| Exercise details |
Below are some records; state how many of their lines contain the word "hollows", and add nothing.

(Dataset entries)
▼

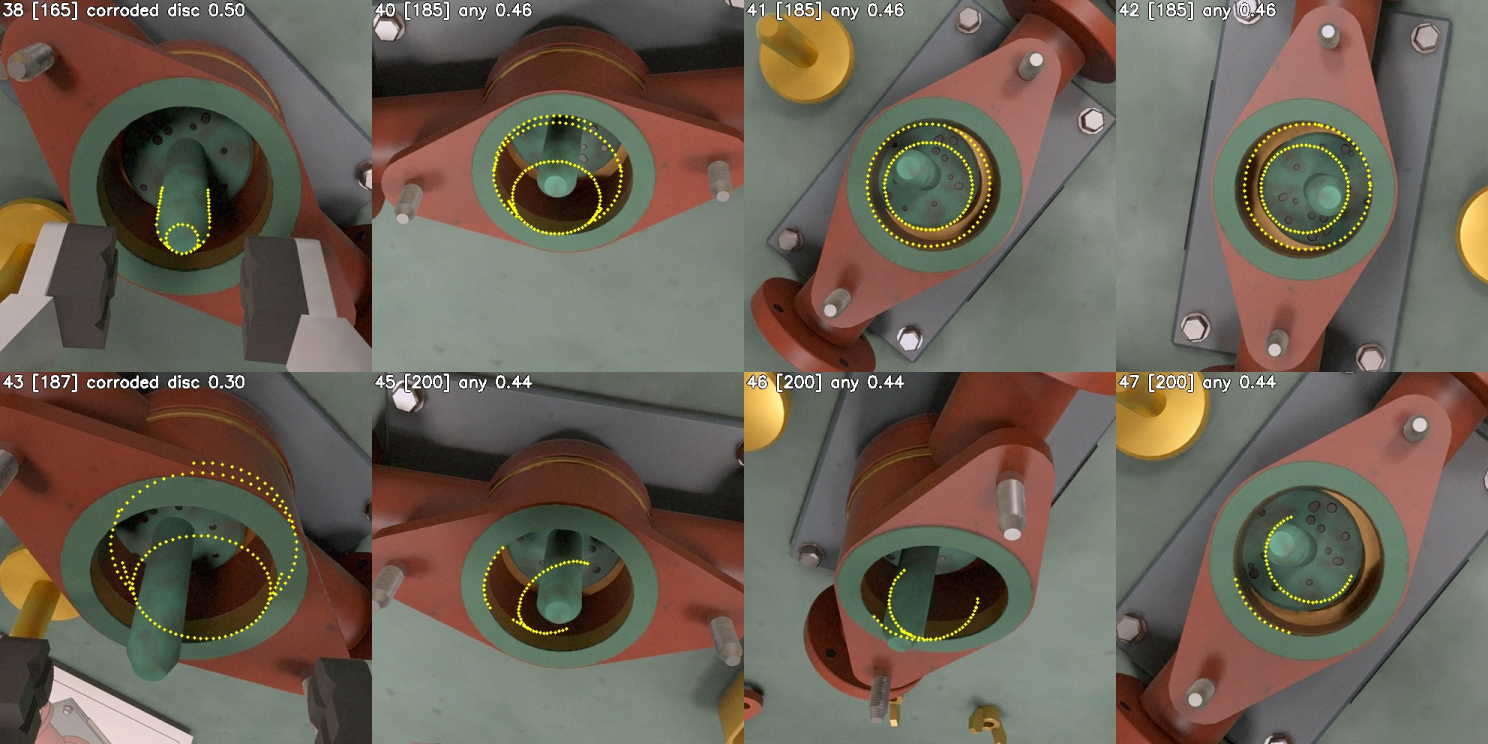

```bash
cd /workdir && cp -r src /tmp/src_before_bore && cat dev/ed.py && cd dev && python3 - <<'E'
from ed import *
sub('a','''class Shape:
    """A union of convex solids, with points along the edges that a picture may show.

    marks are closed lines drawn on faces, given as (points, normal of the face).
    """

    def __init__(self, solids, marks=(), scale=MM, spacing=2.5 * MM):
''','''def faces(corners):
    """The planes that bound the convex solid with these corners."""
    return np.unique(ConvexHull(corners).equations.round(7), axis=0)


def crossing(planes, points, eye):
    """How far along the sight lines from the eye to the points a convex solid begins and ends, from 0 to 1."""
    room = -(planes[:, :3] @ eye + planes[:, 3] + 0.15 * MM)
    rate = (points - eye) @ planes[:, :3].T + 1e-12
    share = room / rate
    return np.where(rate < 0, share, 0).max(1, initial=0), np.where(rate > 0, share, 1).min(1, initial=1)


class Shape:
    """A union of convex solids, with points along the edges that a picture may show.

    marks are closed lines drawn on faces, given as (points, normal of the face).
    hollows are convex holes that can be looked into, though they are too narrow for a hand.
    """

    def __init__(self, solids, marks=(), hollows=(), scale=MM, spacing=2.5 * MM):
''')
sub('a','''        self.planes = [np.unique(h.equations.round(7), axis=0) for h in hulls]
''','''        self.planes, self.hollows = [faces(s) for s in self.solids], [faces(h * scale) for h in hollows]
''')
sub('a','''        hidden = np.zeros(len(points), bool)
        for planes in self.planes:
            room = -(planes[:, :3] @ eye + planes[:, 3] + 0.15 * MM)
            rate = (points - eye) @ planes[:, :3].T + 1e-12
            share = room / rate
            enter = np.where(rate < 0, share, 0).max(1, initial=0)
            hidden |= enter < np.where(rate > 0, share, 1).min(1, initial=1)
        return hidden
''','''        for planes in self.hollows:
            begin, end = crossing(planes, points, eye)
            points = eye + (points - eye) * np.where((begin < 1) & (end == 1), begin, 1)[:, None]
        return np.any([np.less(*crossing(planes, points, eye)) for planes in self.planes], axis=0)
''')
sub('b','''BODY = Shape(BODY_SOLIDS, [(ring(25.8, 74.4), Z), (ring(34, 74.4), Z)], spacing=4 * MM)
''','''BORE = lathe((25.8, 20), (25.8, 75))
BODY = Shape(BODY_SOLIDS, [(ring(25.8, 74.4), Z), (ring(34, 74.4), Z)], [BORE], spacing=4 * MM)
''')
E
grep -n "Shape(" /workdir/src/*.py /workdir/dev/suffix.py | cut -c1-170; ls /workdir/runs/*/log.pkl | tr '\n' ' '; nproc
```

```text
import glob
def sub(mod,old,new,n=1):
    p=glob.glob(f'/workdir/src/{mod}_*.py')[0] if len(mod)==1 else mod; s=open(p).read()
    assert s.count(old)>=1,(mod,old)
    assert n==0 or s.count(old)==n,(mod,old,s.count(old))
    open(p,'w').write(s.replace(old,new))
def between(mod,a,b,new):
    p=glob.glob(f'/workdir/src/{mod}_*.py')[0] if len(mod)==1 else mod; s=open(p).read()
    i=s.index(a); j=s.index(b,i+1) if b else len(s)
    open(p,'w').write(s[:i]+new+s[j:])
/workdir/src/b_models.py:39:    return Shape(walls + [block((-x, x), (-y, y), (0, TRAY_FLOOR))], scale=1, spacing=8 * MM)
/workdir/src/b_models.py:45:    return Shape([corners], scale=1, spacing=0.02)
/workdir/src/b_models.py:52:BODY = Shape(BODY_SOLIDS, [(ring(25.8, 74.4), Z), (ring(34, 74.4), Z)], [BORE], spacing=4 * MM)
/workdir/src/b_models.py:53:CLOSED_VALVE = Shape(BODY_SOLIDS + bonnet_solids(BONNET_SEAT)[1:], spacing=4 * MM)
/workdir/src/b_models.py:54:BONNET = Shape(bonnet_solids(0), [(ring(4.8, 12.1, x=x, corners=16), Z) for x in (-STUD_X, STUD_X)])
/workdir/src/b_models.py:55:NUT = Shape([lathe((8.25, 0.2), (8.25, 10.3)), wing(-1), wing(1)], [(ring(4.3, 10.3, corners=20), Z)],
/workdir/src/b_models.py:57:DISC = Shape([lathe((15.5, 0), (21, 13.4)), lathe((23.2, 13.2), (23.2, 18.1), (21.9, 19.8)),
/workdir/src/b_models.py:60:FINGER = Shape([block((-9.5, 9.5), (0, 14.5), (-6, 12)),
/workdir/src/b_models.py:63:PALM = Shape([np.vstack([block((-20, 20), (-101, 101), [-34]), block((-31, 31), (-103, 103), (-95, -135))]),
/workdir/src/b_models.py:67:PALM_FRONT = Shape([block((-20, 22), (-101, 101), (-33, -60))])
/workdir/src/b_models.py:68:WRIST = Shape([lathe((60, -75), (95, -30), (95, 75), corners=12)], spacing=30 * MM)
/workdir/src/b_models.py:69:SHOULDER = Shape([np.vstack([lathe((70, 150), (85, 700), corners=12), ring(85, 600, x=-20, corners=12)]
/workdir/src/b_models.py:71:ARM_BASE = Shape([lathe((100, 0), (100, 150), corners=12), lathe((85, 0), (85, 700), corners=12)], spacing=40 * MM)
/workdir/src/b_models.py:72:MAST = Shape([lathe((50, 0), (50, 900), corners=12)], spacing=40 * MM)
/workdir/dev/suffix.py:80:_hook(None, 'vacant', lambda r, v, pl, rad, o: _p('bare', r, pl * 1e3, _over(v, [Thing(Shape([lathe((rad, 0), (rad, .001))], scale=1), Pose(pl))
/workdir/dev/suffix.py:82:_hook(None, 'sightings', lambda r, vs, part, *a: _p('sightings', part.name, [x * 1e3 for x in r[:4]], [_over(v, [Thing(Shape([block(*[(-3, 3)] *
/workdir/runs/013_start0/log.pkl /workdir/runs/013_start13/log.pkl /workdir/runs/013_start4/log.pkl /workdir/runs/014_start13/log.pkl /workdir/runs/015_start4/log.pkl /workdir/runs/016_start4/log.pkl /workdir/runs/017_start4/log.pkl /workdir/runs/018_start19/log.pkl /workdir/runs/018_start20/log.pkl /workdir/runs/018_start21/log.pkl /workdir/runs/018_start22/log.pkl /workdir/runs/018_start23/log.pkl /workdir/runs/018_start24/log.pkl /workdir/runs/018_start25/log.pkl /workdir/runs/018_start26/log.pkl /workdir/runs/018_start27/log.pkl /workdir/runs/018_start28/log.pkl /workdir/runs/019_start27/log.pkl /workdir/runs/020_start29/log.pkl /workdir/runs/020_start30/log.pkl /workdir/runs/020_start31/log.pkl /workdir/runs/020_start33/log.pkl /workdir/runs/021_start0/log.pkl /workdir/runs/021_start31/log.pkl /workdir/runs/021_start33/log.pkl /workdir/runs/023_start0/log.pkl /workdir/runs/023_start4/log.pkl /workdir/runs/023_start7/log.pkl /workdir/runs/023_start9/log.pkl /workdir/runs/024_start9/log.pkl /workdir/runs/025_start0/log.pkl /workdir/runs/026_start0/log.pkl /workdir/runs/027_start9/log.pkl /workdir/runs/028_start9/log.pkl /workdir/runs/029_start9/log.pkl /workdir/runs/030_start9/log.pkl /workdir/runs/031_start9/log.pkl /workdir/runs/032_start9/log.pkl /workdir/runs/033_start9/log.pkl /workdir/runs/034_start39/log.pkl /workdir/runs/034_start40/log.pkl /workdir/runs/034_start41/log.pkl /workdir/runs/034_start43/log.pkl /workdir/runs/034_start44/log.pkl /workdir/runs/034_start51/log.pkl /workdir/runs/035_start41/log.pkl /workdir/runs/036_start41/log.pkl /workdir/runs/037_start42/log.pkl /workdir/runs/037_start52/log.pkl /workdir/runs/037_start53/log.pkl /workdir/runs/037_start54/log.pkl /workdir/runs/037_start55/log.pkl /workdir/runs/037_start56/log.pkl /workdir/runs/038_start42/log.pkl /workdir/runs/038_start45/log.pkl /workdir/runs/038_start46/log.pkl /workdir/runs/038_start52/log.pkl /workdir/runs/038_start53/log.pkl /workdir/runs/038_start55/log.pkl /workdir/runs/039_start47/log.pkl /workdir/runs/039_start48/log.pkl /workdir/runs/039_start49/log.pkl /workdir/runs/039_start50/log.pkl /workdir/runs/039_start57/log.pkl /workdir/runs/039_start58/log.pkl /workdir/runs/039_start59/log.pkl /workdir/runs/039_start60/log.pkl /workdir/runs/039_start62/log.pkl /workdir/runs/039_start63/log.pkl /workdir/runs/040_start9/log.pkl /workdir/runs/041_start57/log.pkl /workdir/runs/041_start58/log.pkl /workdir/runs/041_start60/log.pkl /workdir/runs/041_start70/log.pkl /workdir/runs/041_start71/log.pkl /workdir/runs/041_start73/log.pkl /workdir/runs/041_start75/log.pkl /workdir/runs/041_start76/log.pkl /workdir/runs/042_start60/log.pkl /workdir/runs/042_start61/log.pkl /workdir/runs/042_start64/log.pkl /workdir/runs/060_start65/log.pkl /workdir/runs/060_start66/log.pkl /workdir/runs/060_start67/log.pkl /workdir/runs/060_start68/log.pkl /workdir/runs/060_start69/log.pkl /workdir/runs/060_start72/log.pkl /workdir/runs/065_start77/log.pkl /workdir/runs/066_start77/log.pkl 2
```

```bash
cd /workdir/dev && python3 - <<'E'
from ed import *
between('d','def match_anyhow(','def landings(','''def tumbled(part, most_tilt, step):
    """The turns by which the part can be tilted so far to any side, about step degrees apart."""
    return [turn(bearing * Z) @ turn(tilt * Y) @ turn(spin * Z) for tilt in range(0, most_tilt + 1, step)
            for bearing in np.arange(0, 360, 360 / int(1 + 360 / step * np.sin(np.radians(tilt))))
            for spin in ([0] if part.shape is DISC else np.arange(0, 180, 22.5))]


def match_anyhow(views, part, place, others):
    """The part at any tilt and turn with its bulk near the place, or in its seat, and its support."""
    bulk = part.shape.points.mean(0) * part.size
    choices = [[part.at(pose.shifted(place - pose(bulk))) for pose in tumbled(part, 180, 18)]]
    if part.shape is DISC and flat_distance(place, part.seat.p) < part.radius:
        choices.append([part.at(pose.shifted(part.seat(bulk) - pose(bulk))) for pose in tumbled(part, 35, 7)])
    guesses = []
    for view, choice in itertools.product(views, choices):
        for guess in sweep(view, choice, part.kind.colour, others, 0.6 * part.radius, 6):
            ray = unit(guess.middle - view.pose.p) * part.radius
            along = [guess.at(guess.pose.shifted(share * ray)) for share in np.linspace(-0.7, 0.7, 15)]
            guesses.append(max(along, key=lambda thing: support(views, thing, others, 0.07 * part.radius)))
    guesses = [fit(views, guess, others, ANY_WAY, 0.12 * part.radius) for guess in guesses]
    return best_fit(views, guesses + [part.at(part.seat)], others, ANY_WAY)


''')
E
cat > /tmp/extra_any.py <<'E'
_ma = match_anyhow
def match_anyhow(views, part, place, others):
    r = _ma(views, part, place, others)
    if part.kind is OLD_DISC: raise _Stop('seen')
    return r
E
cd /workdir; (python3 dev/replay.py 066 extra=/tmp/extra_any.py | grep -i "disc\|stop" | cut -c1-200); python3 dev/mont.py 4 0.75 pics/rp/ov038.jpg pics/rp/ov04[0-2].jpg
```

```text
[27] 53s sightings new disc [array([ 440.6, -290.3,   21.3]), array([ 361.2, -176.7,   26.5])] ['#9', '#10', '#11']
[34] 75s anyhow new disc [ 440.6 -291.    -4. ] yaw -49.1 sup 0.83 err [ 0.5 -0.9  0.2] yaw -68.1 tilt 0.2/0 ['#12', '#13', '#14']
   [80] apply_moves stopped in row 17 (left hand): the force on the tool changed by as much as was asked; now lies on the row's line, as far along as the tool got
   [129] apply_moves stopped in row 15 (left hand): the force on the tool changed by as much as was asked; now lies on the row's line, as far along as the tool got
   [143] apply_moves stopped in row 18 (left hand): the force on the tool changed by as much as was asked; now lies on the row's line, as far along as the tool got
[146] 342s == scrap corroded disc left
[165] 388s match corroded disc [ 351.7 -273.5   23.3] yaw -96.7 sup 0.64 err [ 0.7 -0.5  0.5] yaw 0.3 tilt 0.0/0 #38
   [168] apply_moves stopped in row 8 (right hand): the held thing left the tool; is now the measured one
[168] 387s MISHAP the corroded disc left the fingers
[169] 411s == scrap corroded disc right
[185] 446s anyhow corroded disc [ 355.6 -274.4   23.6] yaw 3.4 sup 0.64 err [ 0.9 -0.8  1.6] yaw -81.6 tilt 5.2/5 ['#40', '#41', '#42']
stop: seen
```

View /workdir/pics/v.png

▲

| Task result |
4